BitDepth 602 - November 13

Yeah, you can talk about a new OS, but installing it, that's a different story.
Eating Apple's new catnip

Leopard on my MacBook at something close to the defaults. Note the translucent menubar and menu drop down at top left and the stacks on the glass shelf perspective dock at right.

It's customary in these pages to chow down on the fare we comment on, so against all of my normal logic when it comes to major system upgrades, I upgraded the operating system on my working Macintosh to Leopard, OS 10.5.
For most folks, this is exactly what you might think you should do, but for a working professional, it's a little like switching to new tyres from an unheard-of manufacturer in the middle of the Indiana 500.
Most users will have no problems, but if you have a heavily customized system, it's quite possible to do a virtual flip and roll as you watch your system disintegrate in a spray of incompatible bits.
After five days, I can say that I'm over the finish line, but I'm definitely not in winners row with this upgrade.

Given the generally crazy state I keep this system in, with more than 25 applications and startup items running constantly, that's actually remarkable.
Almost everything works just fine, but several useful utilities that I use are broken in Leopard, pending updates from their authors.
Any major system upgrade, regardless of the operating system you happen to be using, should follow some general rules of principle.
First, you should be a check on the Internet for all relevant critical updates. Some of these may appear minor, such as updates to printer drivers, but without them, you may find yourself unable to print or scan.

A system upgrade is also a good time to gather any installers for mission critical software that you use. It's also a good time to sift through the cruft of old software you thought you might use or try out and remove it all.
Backup folders of special settings, such as the Mac OS User Folder, which holds everything that makes your Mac special to you. There's more about this in a supporting blog entry

The upgrade experience
Because Apple upgrades its operating system continuously between big releases, this new version of OS X isn't the big jump that Windows users experienced going from Windows 2000 to XP and then to Vista. But Apple hasn't been idle over the two and a half years it has been working on Leopard, and there's some good stuff among the 300 new features that Apple touts in its marketing for the new system.
Some of these "features" are supremely irritating, not just because of their presence, but because of Apple's insistence that they know what's best for users. You can't turn off, adjust or alter these fancy effects in any way.

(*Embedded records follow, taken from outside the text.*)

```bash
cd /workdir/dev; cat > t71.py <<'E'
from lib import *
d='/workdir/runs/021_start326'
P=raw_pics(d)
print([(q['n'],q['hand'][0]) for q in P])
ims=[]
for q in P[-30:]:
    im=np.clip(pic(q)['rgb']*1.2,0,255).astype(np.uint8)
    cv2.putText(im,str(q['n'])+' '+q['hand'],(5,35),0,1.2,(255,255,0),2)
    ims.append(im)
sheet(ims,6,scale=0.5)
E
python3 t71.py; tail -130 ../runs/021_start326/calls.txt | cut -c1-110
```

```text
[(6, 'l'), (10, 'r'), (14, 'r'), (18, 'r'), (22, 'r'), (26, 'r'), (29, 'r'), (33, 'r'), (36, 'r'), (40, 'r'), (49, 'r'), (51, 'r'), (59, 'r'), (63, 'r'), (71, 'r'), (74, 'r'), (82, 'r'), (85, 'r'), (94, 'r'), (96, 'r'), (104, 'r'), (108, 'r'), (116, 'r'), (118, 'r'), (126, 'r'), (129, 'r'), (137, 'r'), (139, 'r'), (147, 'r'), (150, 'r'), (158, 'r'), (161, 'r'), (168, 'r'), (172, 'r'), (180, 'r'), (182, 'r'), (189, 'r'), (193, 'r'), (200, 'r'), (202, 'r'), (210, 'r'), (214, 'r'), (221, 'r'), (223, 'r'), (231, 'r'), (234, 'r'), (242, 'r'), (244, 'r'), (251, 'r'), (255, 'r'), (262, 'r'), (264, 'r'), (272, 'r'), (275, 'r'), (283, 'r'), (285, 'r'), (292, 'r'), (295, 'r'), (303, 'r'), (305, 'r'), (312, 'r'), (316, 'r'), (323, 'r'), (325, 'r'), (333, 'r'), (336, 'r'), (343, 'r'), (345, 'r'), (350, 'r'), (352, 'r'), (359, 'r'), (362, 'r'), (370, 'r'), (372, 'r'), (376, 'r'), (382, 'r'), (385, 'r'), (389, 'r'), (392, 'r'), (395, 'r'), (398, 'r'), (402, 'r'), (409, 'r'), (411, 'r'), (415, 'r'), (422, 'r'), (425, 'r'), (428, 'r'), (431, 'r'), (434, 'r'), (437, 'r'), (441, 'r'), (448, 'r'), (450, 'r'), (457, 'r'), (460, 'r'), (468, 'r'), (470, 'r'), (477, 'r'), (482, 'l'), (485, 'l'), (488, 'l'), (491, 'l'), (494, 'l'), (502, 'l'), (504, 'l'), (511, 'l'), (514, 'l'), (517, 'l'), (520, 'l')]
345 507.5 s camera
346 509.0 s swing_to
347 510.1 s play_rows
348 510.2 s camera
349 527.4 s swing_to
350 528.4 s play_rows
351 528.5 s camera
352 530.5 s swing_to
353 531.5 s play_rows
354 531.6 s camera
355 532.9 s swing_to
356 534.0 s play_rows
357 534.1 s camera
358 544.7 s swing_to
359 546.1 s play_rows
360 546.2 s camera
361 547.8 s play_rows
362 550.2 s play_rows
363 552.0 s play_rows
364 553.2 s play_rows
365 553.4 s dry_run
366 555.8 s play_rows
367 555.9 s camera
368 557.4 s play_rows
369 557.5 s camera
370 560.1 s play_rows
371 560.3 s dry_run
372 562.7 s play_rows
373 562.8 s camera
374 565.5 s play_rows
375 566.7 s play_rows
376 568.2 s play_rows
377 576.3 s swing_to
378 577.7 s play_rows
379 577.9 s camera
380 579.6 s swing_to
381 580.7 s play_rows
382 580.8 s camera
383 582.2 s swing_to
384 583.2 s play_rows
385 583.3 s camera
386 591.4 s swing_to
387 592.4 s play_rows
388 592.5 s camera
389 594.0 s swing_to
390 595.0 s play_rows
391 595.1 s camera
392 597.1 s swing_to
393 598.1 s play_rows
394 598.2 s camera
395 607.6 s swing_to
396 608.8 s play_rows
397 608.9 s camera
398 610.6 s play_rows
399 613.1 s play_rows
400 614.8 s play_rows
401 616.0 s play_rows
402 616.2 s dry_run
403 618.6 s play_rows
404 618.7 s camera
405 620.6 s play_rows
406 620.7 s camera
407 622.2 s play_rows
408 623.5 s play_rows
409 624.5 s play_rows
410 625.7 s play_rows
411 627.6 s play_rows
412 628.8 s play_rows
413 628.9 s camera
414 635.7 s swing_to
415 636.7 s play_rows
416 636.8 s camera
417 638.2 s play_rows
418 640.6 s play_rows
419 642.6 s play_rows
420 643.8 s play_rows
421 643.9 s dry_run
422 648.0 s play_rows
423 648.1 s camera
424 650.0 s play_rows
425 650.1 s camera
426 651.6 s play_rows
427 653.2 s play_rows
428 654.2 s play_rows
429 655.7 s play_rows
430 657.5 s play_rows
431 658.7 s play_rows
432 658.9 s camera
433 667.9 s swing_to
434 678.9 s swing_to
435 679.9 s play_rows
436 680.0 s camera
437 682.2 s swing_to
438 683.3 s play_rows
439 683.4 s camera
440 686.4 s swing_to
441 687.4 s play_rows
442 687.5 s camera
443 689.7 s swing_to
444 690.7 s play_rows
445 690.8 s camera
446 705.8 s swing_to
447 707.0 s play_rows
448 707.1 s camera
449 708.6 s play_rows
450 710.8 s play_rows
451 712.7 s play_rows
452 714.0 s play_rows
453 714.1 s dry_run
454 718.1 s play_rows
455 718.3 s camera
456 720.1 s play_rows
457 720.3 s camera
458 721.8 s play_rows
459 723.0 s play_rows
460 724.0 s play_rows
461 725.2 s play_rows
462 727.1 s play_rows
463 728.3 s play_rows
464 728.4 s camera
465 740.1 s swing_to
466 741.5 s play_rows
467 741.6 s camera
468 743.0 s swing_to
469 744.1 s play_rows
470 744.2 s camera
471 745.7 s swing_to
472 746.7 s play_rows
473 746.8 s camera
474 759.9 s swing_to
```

If the alternating stripes in the Finder's list view, the translucent menubar and drop down menus and the window drop shadows that look crappy on my MacBook's low colour density screen seem annoying to you, well, just get used to them. Your only hope is that an enterprising developer will figure out how to remove or minimise all this user interface goodness.
Microsoft may have gone a bit crazy with its Mac-inspired Aero theme, but you can turn it off and revert to the window and menu styles of Windows 3.1 if you want to.

Newly found and lost
You'll also feel Leopard's claws with the disappearance of Classic mode for everybody. If you have any applications that run on OS 9, even in emulation, they are now completely dead in Leopard. If you need OS9, you're going to have to get down and dirty with an open source emulator like SheepShaver.
Stacks are something of a mess. Put a folder in the dock and you get a preview of the contents, but the default flat view of icons on a translucent background fails when you have more than a few dozen files in a folder.
There are some outstanding successes in Leopard that new users will find immediately useful. Spotlight, the search mechanism introduced in the previous version of Mac OS X is much faster and offers an easily refined view of all its search results that's much better at narrowing down vast pools of documents.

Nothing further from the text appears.